It's a great deal more complicated than that.
First, class struggle isn't what "pretty much everyone does these days", not for those of us familiar with the history of historians. Absolutely the "great man of history" perspective of a century and a half ago has receded. Since then history has been diced and sliced from innumerable perspectives, from that of the long term social history (the Annales school) to that of econometricians, intellectual history, history through geography and environment, women's history, frontier history, slave history, southern history, multicultural "studies" history of different racial and ethnic sub-groups, immigrant history, etc. .
Second, the more recent forms of American history (since the 1960s/70s) include two types of particular interest to me: the Republicanism history which rediscovered and emphasized the primacy of ideas as a social and cultural movement, a motivating forces in history (rather than material self-interest).
Bernard Bailyn,
Gordon Wood from Harvard formed the "Cambridge School"; at Washington University the "St. Louis School" was led by
J.G.A. Pocock. And Atlantic History the social, immigration, and other history rooted in the Great Atlantic migration of millions of people not only too the new world but also throughout western Europe, and how the American experience was a part of that.
(A pretty good run-down as how it relates to American History can be found at:
https://en.wikipedia.org/wiki/Historiography_of_the_United_States#Bancroft)
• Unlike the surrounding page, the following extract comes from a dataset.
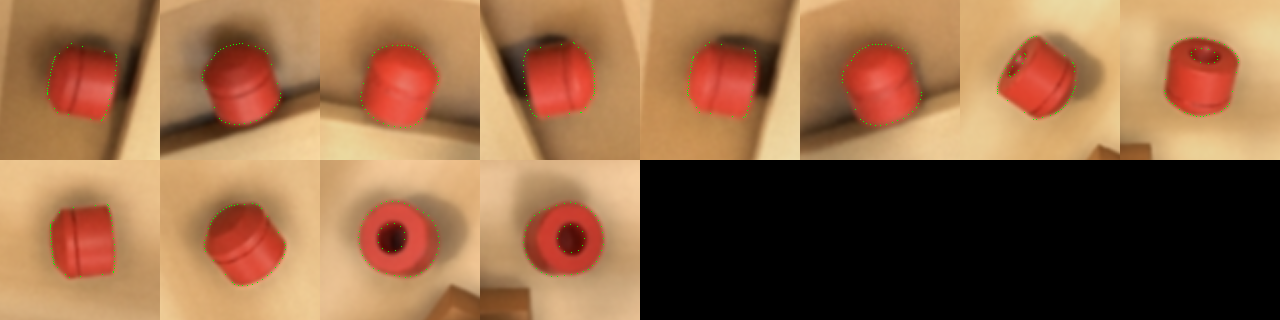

Finally, I think your distinction between Marxist analysis and communist thought isn't that illuminating. The prior left-wing emphasis on class struggle and labor in history was shifted in the 60s/70s to race and gender (sex) by the left. The pseudo Marxists and their left fellow travelers reacted to the the working class conservatism and their dislike of the social unrest (68 to 75) by abandoning working class politics and creating an identity bandwagon of racial and gender group self-interest.
Authentic Marxism believes that forms of production dictate social, that is, class relations. The objective interests of all people, regardless of race or gender, binds them together in class struggle of unified interests. The racialism (and genderism) of identity politics doesn't care about the ownership or means of production or class interests, they begin with the assumption that the race and gender struggle are not born in the conditions of production, but "in the DNA" of those "bad" people who are not of that particular race or gender. It has nothing to do with the transformation of production from slavery, to feudalism, to capitalism, and finally to socialism... it has everything to do with race as the immutable "DNA" division, a tribe vs. tribe struggle for hegemony...one that demands one side bend the knee and the other reap the spoils.
Is it any wonder then that the left has degenerated into idiot identity obsessed politics; "intersectional studies", "whiteness studies", "critical race theory" and just about every other attempt to pit one group against the other?
Anyway, there are a few esoteric 'critical race theory' authors who so attempt to link slavery to capitalism, and then portray capitalism as the root of all evil. But by in large, most on the cultural left are not that sophisticated (which is why many big businesses think it best to endorse this nonsense).
In sum: the current left is a kind of pseudo Marxist and pseudo Communist conglomeration which, at its root, is just raw tribalism with a moralistic veneer.